Despite himself, Carson laughed. “Oh, honey, I am anything but unwilling. How many men have you been intimate with?”
“Intimate? You mean, mated with?”
He pursed his lips. “That’s as good a word as any. How many?”
She looked away again. “None.”
“That’s what I thought. That’s how it should be. When you take a husband—”
“You mean when my uncle or my grandfather or my father chose a husband for me, whether he be to my liking or not.”
“They would not chose someone unworthy, would they? Someone you truly couldn’t love?”
“My uncle chose Crooked Oak. Love? There is not even a liking between us. Not from my side.”
“Your father wouldn’t agree to Crooked Oak. Not now.”
“I know not what is in my father’s mind. I see him for a few days every spring and that is all. He canna abide to be around me longer than that.”
Carson stared, stunned. “Why do you say that? He loves you.”
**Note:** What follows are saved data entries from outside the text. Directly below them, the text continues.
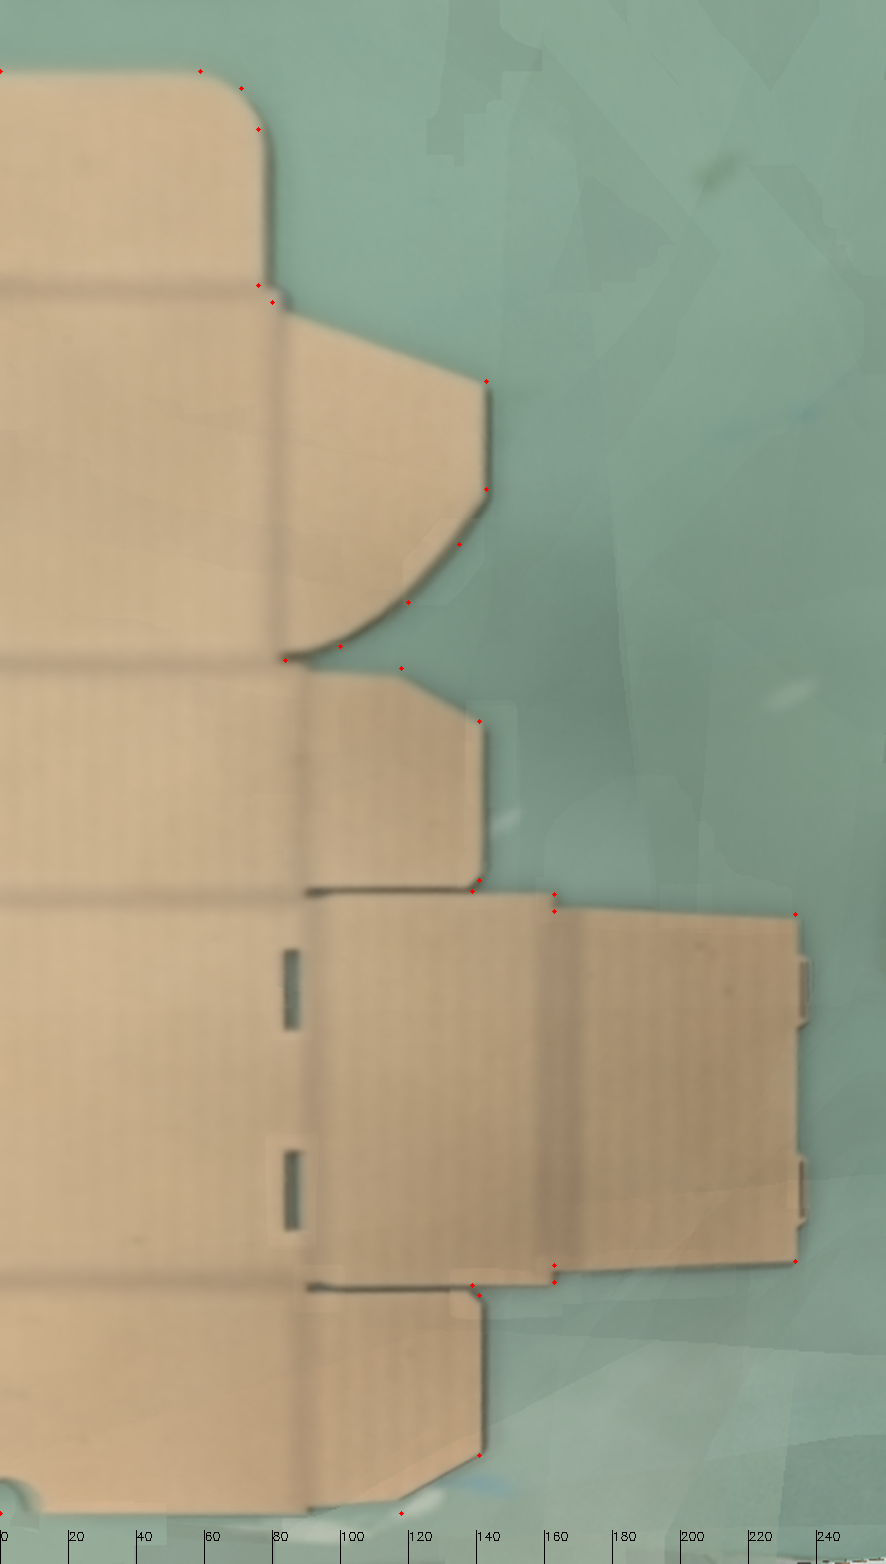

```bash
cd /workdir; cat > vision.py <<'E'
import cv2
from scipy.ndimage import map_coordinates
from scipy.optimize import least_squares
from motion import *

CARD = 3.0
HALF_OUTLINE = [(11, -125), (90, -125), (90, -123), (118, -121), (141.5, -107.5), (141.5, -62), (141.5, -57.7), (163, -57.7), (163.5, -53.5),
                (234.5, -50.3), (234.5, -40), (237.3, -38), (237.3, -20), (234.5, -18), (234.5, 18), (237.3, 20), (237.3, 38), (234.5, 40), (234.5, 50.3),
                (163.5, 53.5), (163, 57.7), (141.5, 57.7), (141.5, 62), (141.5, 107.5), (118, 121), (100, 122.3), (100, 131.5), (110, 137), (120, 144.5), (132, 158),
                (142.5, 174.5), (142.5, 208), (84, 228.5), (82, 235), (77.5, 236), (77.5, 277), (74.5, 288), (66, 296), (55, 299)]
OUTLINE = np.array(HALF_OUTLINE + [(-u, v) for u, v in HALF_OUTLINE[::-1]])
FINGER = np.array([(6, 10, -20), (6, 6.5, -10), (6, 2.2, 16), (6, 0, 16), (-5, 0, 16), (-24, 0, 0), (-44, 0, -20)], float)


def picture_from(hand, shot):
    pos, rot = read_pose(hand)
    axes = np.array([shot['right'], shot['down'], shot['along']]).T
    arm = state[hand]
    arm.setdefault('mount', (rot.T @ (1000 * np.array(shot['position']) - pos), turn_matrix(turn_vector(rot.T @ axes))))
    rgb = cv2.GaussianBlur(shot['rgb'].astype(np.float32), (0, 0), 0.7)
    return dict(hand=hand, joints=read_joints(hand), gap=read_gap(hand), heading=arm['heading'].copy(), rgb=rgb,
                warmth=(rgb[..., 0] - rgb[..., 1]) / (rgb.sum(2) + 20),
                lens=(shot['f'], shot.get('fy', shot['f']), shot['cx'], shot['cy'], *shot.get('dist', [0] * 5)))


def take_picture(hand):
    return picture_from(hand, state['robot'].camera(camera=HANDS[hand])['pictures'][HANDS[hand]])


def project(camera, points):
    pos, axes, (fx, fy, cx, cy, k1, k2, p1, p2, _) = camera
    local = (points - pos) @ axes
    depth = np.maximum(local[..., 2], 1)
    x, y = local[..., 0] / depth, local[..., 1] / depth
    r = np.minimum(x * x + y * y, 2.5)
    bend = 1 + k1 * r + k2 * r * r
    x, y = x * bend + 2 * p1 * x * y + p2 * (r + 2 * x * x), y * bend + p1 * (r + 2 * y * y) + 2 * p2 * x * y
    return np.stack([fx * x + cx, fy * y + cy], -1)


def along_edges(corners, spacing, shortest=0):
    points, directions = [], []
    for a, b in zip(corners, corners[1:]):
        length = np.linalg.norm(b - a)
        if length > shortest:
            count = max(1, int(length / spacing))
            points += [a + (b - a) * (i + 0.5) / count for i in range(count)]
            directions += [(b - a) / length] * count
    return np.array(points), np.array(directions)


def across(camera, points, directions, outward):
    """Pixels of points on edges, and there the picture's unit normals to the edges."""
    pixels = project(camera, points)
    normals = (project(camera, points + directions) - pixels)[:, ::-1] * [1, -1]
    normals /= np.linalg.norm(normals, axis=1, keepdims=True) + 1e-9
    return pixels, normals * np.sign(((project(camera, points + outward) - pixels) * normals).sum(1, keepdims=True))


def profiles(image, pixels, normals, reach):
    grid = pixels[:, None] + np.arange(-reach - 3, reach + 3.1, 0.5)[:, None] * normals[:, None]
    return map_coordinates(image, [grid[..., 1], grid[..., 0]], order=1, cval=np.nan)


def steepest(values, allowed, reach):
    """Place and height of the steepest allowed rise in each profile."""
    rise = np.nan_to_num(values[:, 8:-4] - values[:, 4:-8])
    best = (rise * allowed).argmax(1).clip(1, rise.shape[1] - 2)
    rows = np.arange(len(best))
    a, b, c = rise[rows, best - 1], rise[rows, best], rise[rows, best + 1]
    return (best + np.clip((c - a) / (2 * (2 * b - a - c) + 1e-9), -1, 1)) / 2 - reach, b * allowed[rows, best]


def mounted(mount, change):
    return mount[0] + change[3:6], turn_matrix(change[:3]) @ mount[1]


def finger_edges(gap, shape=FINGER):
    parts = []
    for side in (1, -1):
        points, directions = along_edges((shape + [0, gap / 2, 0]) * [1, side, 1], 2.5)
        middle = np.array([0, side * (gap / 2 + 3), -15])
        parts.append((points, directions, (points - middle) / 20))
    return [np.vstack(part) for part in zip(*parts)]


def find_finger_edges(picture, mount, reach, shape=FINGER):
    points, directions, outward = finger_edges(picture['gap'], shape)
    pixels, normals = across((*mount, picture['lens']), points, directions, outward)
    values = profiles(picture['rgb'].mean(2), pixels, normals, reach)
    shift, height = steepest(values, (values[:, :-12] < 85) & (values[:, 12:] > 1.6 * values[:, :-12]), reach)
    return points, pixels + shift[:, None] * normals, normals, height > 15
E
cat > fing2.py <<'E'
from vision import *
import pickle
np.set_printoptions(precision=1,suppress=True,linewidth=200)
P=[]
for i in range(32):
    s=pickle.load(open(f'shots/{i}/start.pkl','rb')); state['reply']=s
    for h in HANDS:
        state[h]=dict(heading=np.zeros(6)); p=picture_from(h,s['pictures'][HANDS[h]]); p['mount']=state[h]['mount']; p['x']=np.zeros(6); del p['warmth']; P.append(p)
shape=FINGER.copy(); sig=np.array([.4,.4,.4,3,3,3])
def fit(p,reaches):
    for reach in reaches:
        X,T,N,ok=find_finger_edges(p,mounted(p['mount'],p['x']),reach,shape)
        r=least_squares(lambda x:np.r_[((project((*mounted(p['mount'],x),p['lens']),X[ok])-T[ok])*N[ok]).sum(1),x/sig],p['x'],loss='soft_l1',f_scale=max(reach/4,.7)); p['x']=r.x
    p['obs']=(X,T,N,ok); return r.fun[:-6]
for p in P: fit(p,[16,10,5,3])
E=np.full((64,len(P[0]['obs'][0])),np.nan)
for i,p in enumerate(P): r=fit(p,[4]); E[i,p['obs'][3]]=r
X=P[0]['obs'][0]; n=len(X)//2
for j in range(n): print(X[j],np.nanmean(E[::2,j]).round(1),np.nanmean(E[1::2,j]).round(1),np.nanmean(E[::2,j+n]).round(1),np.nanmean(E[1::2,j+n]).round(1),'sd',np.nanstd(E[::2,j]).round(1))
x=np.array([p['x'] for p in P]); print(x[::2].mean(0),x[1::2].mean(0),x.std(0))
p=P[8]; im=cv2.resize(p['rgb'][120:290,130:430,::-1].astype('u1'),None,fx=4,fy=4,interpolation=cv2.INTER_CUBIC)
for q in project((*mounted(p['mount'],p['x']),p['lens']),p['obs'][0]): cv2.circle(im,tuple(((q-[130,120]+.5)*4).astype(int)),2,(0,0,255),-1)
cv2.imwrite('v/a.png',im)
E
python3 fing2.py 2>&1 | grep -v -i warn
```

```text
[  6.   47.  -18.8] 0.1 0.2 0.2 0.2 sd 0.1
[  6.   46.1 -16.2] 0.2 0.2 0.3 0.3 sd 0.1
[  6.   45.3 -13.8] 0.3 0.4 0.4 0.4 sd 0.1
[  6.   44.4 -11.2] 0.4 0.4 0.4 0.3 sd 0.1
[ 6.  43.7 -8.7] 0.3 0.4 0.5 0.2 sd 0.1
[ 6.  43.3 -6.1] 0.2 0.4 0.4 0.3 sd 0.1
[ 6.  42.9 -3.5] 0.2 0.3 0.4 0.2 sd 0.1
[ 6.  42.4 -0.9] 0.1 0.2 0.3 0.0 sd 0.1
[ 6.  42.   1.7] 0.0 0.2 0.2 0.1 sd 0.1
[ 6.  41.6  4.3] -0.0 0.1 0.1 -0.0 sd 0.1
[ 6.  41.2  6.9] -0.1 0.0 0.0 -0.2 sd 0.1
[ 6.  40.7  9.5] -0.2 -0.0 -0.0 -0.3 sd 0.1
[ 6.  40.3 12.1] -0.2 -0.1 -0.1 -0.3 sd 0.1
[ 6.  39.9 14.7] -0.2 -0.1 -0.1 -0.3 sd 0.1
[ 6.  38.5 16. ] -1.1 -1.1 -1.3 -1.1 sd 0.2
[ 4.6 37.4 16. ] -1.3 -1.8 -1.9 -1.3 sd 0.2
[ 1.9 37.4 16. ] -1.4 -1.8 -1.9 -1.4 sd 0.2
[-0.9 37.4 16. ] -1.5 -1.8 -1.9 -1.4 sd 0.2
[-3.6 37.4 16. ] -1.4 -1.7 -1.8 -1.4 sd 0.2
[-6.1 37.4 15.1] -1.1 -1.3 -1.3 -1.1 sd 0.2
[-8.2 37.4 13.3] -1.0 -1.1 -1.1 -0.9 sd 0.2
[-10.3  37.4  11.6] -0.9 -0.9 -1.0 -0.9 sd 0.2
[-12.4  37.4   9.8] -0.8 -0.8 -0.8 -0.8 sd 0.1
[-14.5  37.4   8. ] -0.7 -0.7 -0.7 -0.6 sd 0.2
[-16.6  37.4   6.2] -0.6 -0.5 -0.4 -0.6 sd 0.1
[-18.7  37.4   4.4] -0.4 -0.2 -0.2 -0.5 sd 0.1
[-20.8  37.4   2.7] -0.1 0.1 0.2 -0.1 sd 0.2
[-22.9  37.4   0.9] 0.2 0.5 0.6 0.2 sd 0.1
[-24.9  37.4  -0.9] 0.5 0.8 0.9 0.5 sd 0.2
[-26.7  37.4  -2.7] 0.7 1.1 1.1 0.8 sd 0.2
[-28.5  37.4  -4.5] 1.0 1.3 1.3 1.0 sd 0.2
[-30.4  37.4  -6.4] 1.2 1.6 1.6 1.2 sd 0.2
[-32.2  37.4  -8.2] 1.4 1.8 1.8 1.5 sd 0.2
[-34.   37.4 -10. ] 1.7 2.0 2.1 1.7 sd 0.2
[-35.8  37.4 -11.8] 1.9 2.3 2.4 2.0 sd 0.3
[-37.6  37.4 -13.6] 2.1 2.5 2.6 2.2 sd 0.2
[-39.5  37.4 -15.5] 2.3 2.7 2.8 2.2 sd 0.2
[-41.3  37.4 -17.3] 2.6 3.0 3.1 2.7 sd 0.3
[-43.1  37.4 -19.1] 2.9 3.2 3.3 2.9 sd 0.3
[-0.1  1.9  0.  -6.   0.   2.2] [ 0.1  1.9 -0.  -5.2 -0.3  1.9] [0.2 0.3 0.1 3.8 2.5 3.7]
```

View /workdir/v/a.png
Her smile was sad. “Perhaps. But still he leaves. I fear he will marry me off to the first man he sees, just so he will not need to worry about me.”
“I think you’re wrong about that.”
She eyed him from the corner of her eye. A sly smile played across her lips. “He might even try to give me to you. He likes you.”
“Oh, no.” Carson shook his head vigorously. “Oh, no. I’ve had one wife. I don’t need another one.”
Winter Fawn laughed. “I see panic in your eyes. Do not worry, Car-son Du-la-ney,” she said, giving his name the halting pronunciation of her people. “I willna let him talk you into such a thing, since ye be so reluctant. I dinna want a husband who doesna like to touch me.”
Carson opened his mouth to again deny the charge, then snapped it shut. What the hell was he thinking to try to convince her how much he liked touching her? He was supposed to be talking her—and himself—out of such behavior. He had no business trifling with Innes MacDougall’s daughter. The man would cut off Carson’s balls and ram them down his throat.